Posted: 17 Mar 2010 02:45 AM PDT

The net profit of euro371 million ($509 million) was down from euro505 million a year earlier, but still better than analyst expectations.

The bank generated full-year 2009 profit of euro1.7 billion, down 58 percent from the year earlier's euro4 billion profit. The quarterly trend showed a gradual drop in profit throughout the year.

The bank proposed a dividend of 3 cents a share, after canceling payments in 2008.

Unicredit shares jumped 5 percent to euro2.14 in opening trading on the Milan Stock Exchange.

The bank increased its loan loss provisions in the fourth quarter to euro2.1 billion, up 56 percent from euro1.3 billion in the same quarter a year earlier. Income from interest was down 22 percent to euro4.1 billion.

The bank said it had shored up its Core Tier 1 ratio, a key sign of a bank's health, to 7.62 percent thanks to a capital increase completed in February.

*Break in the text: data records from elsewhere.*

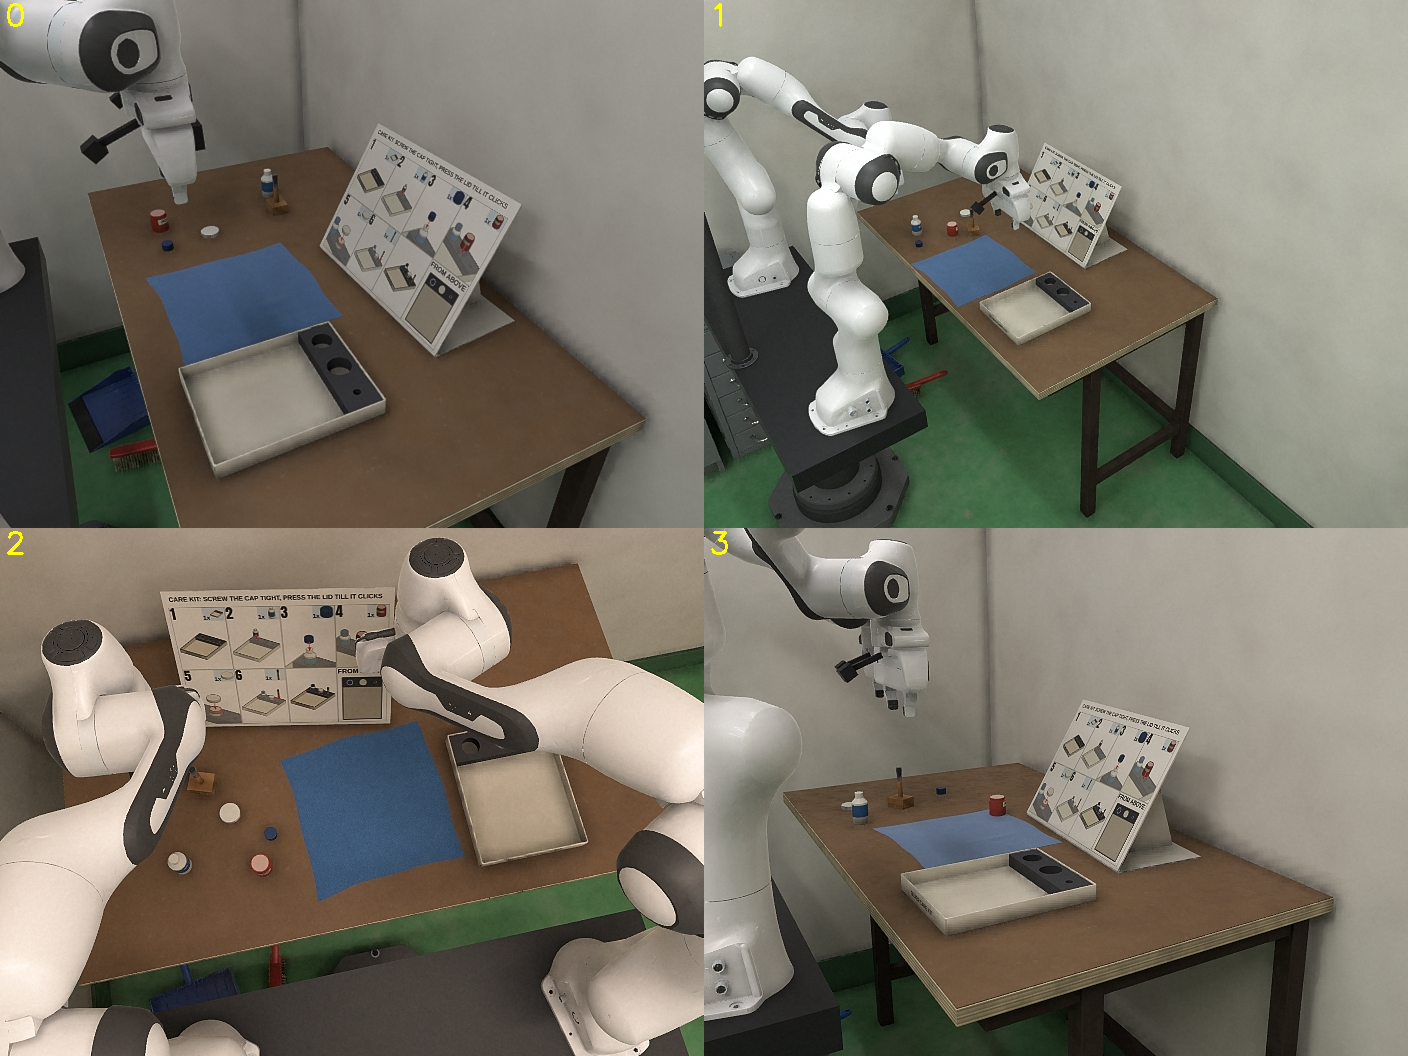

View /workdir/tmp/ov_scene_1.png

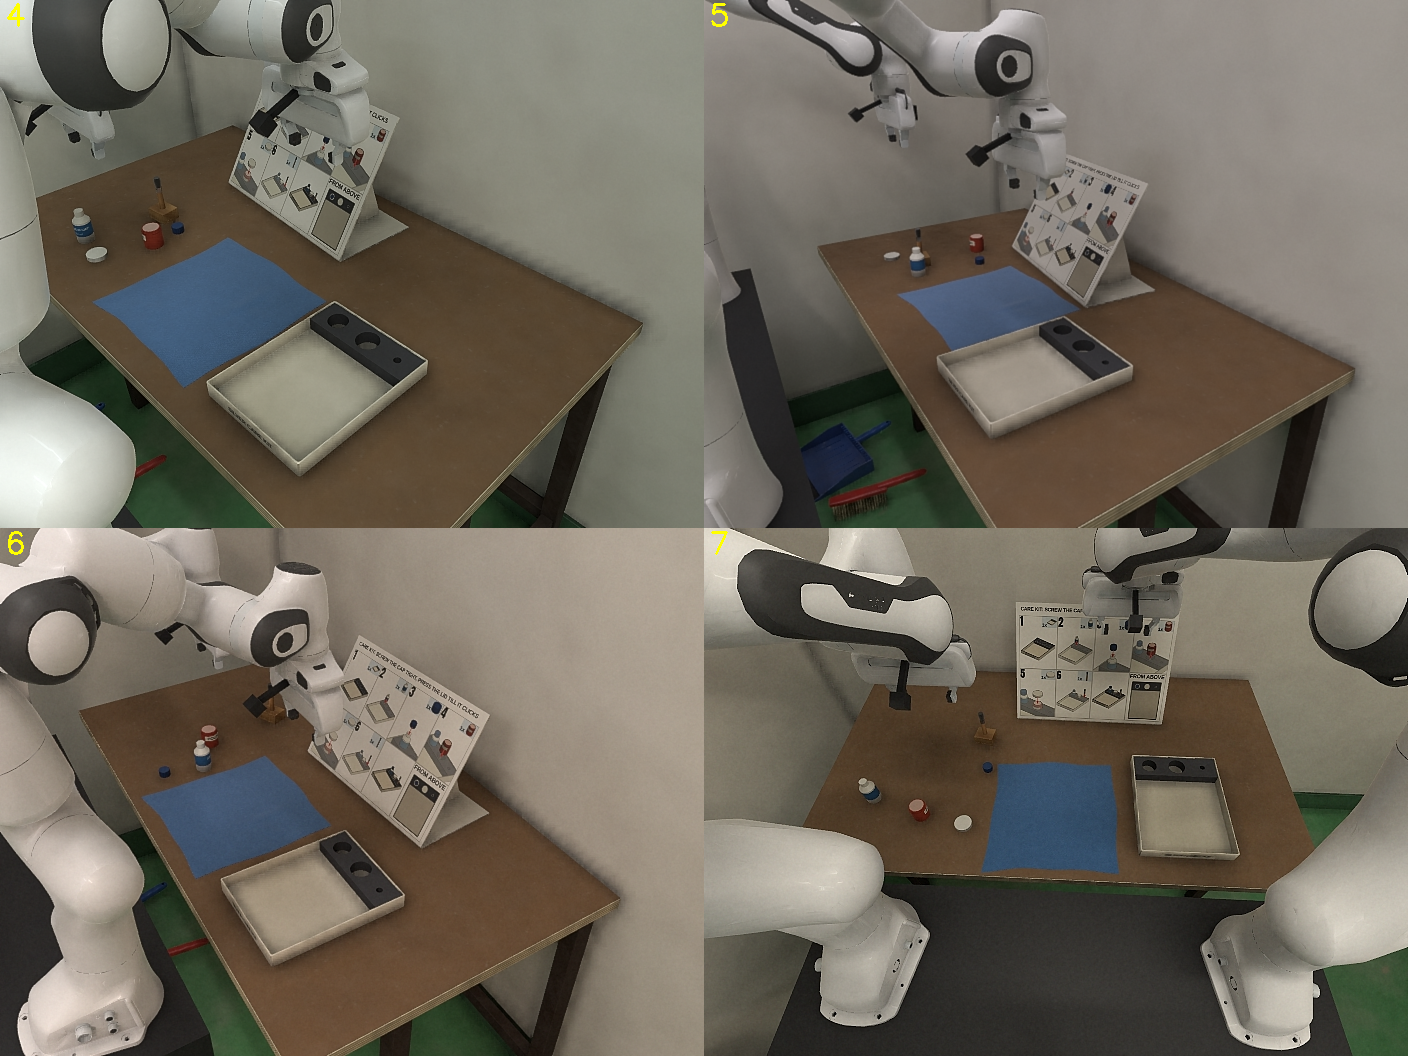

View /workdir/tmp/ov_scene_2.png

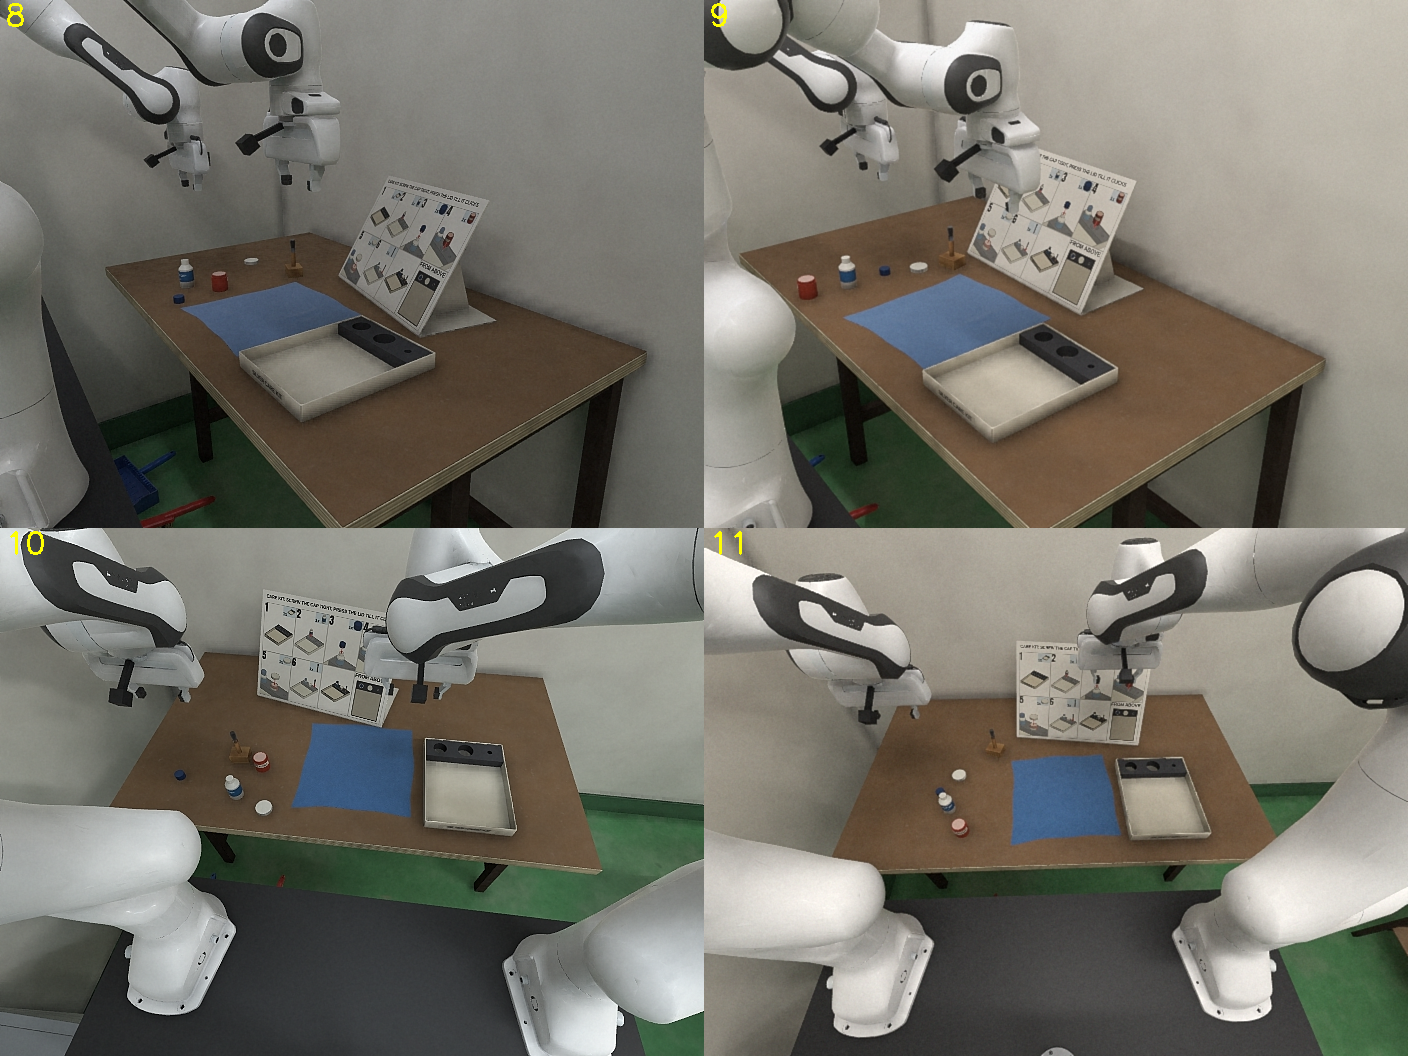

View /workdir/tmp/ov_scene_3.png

The bank on Wednesday also said it has sold a 2.84 percent stake in the insurer Assicurazioni Generali SpA for euro796 million, or euro18 a share, booking a loss of euro67 million. The divestiture was sought by antitrust regulators following Unicredit's 2007 takeover of Capitalia.

Unicredit's board on Tuesday delayed until April a vote on a reorganization plan, with CEO Alessandro Profumo reportedly threatening to step down if the plan were not approved. It would join five banks controlled by Unicredit: Banca di Roma, Unicredit Banca, Unicredit Private Banking, Unicredit Corporate Banking and Banco did Sicilia.

Profumo said he was "confident" that the plan would go through.

"For me and my team this project is strategic," Profumo was quoted as saying Wednesday by the business daily il Sole 24 Ore. "We are talking about a cultural change at the bank with the objective of making it closer to the customers and improving the quality of services to those we make loans."

The newspaper said that one sticking point is a shareholder proposal to appoint a general manager to oversee the bank management, including the CEO.

Since his appointment in 1997, Profumo has led the bank's expansion from an Italian entity to an international player with over 10,000 branches in 22 countries, reporting assets of euro929 million at the end of the 2009.